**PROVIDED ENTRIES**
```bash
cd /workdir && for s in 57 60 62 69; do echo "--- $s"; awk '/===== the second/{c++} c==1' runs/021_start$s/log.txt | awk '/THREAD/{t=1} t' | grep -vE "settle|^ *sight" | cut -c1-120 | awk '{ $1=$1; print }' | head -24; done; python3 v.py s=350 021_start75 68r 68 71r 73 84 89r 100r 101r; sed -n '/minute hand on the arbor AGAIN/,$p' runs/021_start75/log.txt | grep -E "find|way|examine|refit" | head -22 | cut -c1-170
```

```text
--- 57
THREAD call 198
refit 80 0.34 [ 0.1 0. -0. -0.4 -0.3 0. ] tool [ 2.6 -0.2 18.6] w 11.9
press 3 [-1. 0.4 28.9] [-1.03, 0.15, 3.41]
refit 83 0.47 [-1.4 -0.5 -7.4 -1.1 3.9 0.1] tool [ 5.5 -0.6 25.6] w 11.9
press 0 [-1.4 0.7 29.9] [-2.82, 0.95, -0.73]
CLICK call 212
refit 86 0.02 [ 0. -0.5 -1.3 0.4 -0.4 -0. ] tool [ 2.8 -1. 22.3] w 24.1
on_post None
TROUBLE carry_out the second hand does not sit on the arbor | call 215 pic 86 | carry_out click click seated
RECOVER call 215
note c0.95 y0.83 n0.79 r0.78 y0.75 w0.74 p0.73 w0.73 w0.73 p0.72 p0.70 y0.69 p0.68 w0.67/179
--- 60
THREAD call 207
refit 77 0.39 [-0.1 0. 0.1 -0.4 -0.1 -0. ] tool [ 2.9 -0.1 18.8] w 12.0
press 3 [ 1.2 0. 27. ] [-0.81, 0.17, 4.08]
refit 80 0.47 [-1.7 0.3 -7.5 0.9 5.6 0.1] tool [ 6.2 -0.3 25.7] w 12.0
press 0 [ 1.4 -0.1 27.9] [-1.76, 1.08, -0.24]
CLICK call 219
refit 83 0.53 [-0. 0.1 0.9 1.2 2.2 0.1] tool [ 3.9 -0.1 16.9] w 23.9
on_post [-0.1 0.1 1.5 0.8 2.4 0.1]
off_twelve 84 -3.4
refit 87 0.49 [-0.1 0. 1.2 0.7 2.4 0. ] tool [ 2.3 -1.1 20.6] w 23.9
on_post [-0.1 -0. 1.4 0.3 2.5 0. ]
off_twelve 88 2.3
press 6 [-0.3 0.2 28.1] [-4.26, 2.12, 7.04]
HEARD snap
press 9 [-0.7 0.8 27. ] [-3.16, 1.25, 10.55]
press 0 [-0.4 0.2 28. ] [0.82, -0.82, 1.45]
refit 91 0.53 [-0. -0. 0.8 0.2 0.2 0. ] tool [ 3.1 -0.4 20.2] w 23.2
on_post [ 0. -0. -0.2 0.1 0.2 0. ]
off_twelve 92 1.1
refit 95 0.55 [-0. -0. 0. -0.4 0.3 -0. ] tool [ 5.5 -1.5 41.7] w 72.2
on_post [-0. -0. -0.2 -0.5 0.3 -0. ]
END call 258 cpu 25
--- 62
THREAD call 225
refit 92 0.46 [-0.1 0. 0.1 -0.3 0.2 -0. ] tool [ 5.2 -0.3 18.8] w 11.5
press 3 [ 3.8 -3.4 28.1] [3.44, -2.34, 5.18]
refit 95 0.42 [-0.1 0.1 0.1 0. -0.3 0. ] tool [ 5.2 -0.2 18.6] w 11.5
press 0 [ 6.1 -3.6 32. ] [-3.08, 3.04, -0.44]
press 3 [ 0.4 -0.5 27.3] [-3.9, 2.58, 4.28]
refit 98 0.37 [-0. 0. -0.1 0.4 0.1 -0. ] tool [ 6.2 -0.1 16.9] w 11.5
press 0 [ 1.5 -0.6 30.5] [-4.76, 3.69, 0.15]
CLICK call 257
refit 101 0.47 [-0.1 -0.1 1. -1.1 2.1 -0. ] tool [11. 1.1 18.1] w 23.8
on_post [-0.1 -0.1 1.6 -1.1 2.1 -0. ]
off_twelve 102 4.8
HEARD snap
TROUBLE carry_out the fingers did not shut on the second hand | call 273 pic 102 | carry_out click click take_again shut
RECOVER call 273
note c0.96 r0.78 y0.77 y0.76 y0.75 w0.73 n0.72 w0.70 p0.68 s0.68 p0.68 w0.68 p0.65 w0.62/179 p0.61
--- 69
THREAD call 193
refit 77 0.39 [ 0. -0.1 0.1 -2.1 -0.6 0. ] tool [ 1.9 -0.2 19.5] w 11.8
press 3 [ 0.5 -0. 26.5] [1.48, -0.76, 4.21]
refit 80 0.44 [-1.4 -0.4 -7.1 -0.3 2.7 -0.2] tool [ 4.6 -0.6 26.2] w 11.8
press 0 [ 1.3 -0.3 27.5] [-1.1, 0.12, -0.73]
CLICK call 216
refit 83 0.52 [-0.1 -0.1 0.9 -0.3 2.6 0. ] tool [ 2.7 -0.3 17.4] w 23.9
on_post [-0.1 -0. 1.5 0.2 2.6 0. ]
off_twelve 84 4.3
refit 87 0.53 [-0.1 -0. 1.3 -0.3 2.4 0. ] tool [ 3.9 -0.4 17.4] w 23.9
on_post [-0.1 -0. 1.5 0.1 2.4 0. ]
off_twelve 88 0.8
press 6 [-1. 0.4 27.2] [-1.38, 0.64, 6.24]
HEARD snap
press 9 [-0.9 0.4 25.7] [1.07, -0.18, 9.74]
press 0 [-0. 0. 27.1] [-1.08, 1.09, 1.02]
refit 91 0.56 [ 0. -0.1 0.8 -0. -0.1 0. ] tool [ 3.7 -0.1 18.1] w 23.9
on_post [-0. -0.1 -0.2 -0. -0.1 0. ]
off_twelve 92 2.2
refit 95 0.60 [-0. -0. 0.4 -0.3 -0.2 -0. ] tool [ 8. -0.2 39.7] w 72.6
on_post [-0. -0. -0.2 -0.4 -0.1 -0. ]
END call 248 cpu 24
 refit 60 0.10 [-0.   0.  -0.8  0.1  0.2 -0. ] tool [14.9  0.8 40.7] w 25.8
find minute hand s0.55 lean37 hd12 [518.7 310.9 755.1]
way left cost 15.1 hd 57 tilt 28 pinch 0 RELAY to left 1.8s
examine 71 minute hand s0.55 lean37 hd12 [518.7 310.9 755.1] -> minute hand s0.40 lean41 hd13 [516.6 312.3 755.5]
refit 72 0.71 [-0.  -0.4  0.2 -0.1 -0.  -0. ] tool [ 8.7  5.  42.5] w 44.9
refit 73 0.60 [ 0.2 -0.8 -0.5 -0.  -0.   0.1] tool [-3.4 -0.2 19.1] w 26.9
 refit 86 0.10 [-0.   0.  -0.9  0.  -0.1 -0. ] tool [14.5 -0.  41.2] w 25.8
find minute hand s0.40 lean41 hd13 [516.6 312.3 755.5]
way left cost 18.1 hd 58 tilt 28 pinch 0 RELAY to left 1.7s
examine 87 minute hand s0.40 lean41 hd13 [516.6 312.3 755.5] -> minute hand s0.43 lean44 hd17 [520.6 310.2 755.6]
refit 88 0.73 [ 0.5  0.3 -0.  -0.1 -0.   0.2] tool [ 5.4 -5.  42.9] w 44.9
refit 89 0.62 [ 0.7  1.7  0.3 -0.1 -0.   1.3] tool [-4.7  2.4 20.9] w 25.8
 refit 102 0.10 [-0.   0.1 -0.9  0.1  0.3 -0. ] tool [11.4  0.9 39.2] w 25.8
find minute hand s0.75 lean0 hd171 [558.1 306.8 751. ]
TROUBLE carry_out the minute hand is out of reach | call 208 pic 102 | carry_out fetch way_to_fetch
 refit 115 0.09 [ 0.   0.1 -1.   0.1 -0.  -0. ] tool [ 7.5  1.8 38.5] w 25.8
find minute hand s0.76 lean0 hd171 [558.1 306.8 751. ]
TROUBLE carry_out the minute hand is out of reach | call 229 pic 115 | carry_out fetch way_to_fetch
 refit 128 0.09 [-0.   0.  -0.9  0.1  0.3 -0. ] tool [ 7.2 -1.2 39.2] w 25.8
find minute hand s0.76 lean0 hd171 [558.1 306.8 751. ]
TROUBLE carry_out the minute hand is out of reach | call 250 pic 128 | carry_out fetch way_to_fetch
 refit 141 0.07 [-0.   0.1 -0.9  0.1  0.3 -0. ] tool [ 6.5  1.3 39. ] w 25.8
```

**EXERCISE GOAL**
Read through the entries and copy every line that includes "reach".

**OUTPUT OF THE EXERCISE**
TROUBLE carry_out the minute hand is out of reach | call 208 pic 102 | carry_out fetch way_to_fetch
TROUBLE carry_out the minute hand is out of reach | call 229 pic 115 | carry_out fetch way_to_fetch
TROUBLE carry_out the minute hand is out of reach | call 250 pic 128 | carry_out fetch way_to_fetch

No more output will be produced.